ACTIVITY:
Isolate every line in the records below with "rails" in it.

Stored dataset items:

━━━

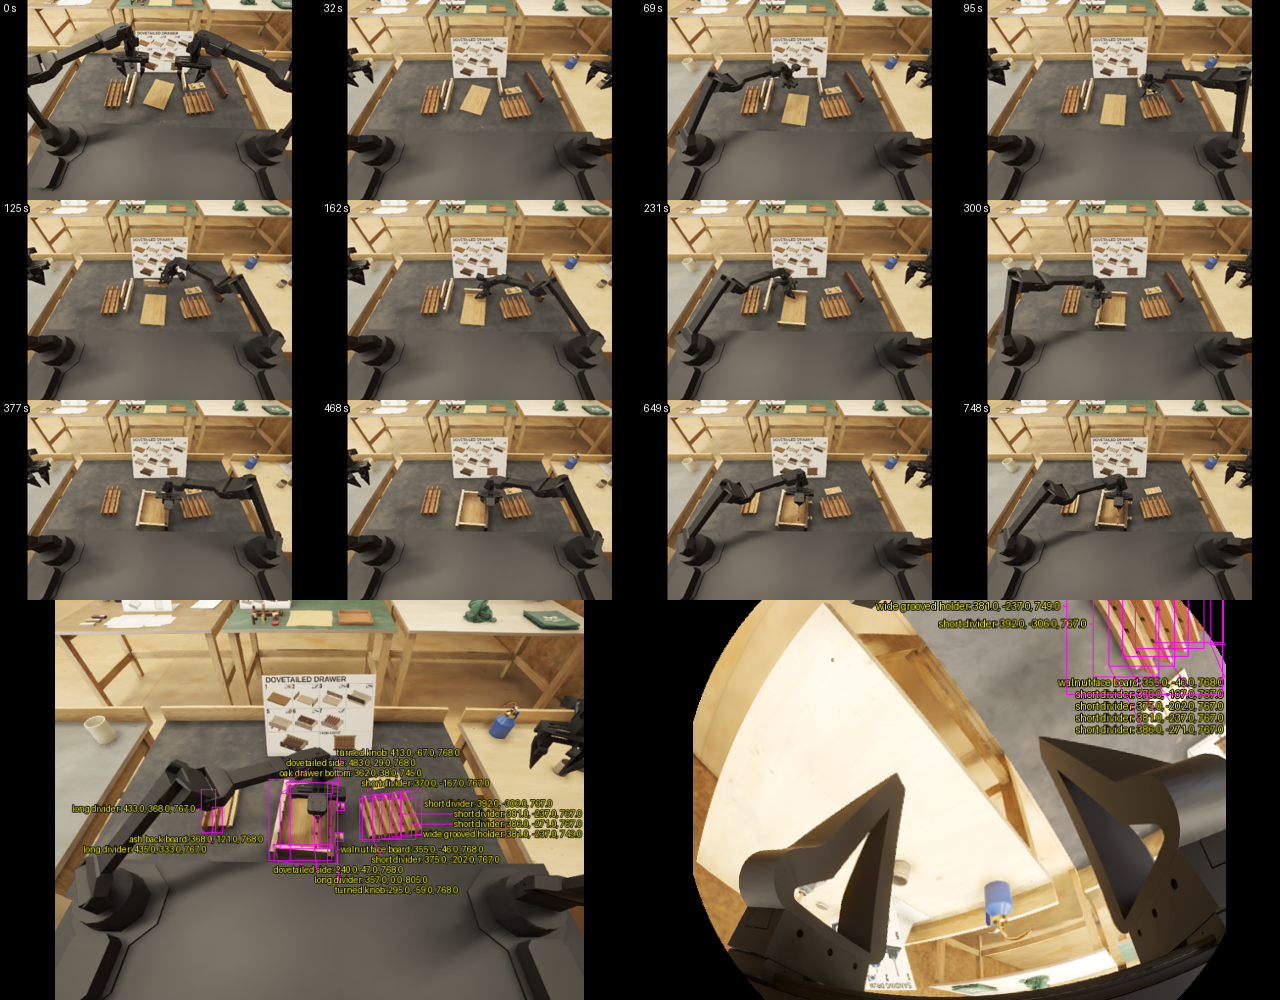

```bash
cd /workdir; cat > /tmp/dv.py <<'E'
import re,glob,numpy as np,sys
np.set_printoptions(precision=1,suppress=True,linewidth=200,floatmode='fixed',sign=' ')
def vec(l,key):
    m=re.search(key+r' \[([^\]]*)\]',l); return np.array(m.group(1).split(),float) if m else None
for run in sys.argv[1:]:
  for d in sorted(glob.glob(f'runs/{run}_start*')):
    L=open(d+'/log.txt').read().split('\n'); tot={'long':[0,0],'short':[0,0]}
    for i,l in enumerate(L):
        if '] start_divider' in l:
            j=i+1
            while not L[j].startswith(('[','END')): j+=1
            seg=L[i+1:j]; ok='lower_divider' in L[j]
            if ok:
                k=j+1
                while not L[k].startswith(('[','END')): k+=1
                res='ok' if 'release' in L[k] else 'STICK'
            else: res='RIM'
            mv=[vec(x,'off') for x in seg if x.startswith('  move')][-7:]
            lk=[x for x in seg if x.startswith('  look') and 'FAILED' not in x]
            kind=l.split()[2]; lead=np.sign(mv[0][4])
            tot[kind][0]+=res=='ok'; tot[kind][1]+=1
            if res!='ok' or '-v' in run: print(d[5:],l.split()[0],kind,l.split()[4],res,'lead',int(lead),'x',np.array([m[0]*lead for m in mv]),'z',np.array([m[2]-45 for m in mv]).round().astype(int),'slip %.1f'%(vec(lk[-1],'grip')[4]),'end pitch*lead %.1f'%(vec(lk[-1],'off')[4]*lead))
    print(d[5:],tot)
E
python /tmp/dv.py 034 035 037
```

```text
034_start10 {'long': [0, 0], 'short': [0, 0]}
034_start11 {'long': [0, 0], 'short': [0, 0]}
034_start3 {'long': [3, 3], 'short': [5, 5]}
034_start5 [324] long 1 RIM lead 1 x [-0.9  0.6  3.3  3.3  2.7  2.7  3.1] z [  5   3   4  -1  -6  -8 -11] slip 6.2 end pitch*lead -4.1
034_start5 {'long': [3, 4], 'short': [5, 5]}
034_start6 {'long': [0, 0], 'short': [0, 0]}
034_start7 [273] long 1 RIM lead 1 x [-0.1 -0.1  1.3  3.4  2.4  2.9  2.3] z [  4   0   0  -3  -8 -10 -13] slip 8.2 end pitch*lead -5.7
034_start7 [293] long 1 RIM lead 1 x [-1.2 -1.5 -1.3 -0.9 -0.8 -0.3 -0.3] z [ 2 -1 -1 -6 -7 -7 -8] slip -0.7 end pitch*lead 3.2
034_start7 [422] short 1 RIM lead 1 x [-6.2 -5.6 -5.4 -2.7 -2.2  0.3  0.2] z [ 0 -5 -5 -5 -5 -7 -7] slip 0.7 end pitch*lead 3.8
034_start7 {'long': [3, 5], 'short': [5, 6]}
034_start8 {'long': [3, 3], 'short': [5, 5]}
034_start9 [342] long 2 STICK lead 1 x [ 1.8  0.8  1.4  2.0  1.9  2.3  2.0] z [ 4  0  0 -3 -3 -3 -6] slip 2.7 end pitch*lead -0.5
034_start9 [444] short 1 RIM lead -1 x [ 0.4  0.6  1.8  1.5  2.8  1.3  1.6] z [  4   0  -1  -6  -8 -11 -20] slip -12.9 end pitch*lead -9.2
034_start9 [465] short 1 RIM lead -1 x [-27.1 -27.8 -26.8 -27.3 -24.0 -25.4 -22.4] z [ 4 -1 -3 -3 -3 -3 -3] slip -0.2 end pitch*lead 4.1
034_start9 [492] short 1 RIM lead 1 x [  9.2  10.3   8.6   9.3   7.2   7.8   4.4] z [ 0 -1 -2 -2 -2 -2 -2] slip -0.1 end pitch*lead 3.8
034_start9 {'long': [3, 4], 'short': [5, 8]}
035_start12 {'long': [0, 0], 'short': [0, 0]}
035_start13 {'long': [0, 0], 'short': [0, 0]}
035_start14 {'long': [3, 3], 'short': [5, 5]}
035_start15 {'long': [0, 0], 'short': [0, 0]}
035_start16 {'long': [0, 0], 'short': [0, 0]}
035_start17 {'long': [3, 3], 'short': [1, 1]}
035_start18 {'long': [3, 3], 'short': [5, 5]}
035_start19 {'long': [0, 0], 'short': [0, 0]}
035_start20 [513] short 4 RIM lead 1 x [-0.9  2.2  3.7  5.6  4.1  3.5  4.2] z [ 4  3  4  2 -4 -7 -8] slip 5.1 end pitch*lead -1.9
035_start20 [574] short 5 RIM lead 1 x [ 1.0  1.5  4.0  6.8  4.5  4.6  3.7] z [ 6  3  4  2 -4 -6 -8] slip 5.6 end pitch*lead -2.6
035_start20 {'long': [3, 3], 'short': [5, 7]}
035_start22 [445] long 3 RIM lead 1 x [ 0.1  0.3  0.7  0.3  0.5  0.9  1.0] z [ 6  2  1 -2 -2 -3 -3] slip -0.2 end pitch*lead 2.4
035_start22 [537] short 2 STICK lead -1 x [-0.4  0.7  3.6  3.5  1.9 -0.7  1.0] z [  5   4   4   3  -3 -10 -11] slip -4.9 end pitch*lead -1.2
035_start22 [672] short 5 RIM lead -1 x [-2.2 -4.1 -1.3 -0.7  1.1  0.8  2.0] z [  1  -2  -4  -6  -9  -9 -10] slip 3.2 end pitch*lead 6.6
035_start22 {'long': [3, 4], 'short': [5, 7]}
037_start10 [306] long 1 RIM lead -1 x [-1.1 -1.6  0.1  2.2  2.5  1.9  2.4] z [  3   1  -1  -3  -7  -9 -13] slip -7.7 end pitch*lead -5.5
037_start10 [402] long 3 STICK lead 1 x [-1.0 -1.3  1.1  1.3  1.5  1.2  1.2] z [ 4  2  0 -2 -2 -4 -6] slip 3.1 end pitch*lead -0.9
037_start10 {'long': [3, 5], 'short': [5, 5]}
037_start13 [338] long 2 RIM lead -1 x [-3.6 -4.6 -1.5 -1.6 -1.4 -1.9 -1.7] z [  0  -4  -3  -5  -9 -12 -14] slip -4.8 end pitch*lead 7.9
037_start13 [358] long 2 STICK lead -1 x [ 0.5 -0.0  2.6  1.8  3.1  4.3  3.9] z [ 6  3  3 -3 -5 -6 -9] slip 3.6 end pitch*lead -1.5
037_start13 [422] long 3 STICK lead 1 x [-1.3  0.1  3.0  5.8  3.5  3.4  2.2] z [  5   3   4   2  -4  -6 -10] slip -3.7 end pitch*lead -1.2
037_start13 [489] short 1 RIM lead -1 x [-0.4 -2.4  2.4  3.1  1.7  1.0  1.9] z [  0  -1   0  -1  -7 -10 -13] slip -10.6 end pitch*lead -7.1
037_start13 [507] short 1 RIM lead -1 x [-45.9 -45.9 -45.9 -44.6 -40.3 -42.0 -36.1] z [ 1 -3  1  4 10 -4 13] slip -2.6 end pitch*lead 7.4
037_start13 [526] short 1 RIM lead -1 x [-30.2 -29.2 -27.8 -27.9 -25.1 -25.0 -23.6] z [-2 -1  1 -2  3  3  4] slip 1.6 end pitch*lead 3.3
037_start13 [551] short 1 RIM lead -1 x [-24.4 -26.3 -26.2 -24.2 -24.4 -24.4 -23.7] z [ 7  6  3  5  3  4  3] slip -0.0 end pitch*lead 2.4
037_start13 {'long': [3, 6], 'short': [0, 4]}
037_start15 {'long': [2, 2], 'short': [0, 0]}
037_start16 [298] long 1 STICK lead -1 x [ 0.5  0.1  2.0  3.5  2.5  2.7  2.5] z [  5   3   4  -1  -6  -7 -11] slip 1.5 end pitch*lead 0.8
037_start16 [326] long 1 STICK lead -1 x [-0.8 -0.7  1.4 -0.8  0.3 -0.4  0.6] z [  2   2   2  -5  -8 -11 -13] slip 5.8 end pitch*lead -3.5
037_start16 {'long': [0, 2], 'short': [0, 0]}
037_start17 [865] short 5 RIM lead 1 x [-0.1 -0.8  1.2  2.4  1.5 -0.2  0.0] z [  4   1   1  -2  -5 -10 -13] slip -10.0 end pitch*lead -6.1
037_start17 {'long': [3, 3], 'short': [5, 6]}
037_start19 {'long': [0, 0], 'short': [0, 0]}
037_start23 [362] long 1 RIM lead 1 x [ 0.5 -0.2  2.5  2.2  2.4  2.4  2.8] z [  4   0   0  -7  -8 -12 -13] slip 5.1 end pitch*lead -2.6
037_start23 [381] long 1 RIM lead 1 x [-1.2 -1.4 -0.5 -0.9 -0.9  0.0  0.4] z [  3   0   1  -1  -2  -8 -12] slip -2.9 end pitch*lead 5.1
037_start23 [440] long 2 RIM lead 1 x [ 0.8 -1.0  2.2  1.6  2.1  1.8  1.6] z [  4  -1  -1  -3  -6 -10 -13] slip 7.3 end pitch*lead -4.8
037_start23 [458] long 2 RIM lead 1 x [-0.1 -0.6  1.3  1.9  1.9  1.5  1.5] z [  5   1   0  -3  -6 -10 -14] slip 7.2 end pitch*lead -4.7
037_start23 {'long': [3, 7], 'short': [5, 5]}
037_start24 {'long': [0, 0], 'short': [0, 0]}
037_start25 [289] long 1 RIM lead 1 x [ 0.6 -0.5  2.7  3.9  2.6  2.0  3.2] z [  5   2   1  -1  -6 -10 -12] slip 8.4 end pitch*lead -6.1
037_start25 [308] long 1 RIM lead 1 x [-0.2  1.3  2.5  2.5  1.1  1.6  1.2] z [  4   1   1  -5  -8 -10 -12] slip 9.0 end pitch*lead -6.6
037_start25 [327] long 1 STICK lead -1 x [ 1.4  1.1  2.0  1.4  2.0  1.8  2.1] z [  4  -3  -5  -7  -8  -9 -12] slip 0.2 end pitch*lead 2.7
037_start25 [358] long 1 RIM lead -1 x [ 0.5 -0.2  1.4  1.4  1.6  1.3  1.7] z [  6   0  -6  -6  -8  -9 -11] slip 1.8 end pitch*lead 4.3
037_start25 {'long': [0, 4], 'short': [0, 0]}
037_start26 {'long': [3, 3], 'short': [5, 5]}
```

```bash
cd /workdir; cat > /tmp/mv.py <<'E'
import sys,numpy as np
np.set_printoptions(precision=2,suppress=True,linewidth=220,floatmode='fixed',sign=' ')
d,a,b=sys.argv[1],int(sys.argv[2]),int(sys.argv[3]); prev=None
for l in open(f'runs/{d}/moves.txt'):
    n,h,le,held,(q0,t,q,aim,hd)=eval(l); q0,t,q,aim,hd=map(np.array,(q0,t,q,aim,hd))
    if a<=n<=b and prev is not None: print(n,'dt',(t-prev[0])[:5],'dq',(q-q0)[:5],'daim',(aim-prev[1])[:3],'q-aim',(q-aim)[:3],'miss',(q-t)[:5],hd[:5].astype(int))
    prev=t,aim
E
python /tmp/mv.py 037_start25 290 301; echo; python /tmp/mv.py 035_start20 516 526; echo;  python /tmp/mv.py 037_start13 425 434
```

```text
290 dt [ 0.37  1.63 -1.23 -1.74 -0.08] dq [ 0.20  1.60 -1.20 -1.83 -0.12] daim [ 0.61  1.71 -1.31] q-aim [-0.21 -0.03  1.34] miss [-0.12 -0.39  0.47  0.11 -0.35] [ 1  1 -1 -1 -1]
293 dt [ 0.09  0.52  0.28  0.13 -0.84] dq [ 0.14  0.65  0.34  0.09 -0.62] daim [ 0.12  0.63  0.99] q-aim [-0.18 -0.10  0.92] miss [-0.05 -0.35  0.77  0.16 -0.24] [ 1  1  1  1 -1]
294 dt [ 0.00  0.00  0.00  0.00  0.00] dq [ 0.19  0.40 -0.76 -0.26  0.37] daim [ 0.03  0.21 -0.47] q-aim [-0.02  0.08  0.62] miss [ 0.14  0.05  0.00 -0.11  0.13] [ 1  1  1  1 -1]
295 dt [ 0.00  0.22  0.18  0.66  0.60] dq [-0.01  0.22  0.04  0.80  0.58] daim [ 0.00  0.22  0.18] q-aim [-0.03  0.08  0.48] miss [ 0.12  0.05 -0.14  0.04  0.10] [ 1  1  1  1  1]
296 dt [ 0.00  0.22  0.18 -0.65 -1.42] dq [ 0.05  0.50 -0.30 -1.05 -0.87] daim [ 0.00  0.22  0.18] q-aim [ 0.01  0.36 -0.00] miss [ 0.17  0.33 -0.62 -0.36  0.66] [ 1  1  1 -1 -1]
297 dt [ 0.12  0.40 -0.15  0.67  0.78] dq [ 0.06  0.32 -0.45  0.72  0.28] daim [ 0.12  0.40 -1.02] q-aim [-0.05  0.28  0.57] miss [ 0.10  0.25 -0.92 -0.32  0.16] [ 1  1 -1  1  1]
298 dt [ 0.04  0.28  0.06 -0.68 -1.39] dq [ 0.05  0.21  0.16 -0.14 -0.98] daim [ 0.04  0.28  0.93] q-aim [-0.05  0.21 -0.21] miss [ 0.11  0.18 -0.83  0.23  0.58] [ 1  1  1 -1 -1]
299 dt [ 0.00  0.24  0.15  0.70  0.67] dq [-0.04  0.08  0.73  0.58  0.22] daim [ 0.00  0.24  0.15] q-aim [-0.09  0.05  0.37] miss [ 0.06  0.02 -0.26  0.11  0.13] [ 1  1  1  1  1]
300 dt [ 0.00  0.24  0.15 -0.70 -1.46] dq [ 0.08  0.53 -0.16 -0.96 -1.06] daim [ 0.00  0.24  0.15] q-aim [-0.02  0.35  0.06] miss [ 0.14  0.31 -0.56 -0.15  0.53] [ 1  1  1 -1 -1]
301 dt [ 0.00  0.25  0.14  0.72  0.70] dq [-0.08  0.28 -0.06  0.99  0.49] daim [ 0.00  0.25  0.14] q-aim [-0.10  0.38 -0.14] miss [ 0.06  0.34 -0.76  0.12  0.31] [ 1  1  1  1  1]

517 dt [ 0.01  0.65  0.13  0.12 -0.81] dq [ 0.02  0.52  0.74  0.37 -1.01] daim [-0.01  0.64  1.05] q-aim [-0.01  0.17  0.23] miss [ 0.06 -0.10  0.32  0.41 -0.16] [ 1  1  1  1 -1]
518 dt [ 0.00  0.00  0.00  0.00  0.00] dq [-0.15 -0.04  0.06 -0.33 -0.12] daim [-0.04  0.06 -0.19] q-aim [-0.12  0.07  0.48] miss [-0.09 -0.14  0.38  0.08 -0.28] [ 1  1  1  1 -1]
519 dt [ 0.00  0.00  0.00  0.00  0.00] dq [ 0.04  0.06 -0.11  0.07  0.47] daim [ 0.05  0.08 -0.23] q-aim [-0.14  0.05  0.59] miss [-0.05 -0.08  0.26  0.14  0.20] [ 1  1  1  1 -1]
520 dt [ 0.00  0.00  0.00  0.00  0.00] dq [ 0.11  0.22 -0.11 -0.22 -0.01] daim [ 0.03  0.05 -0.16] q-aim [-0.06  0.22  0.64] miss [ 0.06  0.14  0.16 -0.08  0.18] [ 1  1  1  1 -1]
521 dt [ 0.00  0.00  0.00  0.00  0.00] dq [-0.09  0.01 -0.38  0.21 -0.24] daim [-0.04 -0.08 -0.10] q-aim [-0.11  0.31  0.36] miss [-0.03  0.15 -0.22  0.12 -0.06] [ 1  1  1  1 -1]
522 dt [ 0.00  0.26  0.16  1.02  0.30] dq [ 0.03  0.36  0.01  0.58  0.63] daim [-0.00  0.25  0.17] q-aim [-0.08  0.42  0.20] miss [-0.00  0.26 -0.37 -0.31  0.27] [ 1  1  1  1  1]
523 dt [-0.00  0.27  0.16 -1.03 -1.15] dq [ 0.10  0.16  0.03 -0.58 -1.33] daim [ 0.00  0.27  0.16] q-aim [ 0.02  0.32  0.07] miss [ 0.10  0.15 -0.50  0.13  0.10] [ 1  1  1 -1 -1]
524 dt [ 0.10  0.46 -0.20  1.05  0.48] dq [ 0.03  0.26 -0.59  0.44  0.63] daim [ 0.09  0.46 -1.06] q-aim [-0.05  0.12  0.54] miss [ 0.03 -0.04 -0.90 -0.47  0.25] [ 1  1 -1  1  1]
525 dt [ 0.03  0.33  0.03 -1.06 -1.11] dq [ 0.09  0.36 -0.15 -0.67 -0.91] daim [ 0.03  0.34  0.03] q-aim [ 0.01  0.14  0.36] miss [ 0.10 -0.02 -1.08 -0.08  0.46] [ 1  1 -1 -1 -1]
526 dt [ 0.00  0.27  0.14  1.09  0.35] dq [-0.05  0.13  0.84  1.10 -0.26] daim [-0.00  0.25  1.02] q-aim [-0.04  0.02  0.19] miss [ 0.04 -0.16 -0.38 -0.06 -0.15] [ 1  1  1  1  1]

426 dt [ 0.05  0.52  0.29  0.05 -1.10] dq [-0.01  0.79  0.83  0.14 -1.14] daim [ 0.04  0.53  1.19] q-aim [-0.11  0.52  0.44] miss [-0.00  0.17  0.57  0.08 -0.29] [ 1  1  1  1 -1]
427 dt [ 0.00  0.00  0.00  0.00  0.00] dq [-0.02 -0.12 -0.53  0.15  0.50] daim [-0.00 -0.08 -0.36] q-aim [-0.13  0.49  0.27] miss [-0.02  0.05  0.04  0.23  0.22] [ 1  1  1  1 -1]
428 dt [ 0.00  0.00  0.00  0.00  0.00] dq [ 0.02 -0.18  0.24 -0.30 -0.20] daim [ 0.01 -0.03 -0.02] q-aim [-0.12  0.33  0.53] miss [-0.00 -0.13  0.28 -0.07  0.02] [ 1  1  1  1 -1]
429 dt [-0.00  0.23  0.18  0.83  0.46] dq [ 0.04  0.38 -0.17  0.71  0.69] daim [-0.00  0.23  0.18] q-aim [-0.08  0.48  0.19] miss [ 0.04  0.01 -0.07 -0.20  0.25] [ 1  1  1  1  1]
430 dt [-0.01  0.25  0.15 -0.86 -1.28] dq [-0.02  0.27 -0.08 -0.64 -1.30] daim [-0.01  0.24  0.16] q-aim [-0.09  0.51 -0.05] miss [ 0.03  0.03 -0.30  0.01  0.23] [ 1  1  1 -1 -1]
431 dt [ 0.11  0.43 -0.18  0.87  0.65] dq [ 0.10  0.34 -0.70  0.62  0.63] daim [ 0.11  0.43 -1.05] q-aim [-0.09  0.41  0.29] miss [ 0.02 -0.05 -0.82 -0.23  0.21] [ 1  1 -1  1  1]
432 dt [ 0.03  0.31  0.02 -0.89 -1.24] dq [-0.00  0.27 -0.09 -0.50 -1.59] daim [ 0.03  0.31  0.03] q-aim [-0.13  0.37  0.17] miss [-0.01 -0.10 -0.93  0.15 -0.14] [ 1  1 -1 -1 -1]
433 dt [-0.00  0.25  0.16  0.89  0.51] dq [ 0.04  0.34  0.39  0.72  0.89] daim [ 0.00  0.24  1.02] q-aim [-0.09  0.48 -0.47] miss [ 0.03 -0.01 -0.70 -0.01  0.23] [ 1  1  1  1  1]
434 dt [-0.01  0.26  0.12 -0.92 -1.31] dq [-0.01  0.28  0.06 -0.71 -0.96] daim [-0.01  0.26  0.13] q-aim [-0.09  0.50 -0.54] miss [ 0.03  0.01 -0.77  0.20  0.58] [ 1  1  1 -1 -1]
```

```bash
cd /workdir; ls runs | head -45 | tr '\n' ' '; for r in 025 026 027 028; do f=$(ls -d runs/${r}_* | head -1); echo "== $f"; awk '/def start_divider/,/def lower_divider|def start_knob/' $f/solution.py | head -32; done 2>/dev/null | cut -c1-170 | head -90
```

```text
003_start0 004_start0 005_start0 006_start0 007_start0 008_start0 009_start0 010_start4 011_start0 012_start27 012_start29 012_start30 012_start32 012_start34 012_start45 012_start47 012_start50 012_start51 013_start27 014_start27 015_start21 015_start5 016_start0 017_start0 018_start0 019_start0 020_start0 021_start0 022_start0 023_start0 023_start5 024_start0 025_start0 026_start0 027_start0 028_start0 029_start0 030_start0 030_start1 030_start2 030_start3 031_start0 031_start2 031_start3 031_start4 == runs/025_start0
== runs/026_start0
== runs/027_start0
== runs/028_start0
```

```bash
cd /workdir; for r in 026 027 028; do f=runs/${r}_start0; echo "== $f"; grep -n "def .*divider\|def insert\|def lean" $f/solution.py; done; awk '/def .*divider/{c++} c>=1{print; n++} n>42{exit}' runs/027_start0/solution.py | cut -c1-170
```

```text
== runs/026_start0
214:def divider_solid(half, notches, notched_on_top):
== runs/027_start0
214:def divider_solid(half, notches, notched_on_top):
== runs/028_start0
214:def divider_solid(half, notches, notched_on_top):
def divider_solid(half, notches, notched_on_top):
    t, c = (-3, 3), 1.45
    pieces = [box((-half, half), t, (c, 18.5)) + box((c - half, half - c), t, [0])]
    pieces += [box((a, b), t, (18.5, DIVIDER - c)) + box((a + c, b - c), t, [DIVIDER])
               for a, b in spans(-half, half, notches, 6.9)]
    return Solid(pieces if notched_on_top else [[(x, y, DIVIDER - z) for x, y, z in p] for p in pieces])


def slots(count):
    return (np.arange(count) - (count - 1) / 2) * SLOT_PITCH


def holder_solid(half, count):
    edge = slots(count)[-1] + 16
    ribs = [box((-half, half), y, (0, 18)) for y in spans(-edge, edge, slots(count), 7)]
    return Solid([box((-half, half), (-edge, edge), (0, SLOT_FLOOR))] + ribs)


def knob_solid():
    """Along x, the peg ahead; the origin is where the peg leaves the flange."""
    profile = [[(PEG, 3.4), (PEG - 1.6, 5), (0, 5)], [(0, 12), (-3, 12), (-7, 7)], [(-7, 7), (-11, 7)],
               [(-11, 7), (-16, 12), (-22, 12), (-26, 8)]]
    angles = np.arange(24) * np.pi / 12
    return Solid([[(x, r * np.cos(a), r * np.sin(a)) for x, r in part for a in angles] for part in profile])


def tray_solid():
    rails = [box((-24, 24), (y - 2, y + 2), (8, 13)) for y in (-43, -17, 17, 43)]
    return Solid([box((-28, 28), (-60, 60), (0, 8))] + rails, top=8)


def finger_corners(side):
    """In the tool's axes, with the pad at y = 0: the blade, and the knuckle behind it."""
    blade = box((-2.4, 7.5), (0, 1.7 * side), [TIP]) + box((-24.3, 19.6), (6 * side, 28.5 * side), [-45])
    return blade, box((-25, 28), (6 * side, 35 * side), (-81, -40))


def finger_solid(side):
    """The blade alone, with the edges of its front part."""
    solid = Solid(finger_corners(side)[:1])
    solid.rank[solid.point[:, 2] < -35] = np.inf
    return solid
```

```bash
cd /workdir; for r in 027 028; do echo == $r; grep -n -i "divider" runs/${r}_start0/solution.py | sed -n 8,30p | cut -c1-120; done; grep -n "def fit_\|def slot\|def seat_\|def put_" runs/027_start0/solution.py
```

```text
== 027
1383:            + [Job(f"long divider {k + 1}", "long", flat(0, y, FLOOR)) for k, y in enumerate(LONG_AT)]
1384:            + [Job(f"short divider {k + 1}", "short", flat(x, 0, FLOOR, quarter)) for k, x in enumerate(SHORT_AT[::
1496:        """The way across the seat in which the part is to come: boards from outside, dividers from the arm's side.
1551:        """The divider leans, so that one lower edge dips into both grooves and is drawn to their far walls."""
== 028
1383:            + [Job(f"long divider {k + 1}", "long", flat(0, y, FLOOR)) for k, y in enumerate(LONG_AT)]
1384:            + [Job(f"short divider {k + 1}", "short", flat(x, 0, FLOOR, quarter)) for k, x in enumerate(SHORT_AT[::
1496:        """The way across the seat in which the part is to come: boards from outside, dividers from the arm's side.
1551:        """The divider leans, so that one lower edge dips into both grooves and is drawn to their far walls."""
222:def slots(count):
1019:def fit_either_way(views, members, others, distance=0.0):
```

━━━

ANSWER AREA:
    rails = [box((-24, 24), (y - 2, y + 2), (8, 13)) for y in (-43, -17, 17, 43)]
    return Solid([box((-28, 28), (-60, 60), (0, 8))] + rails, top=8)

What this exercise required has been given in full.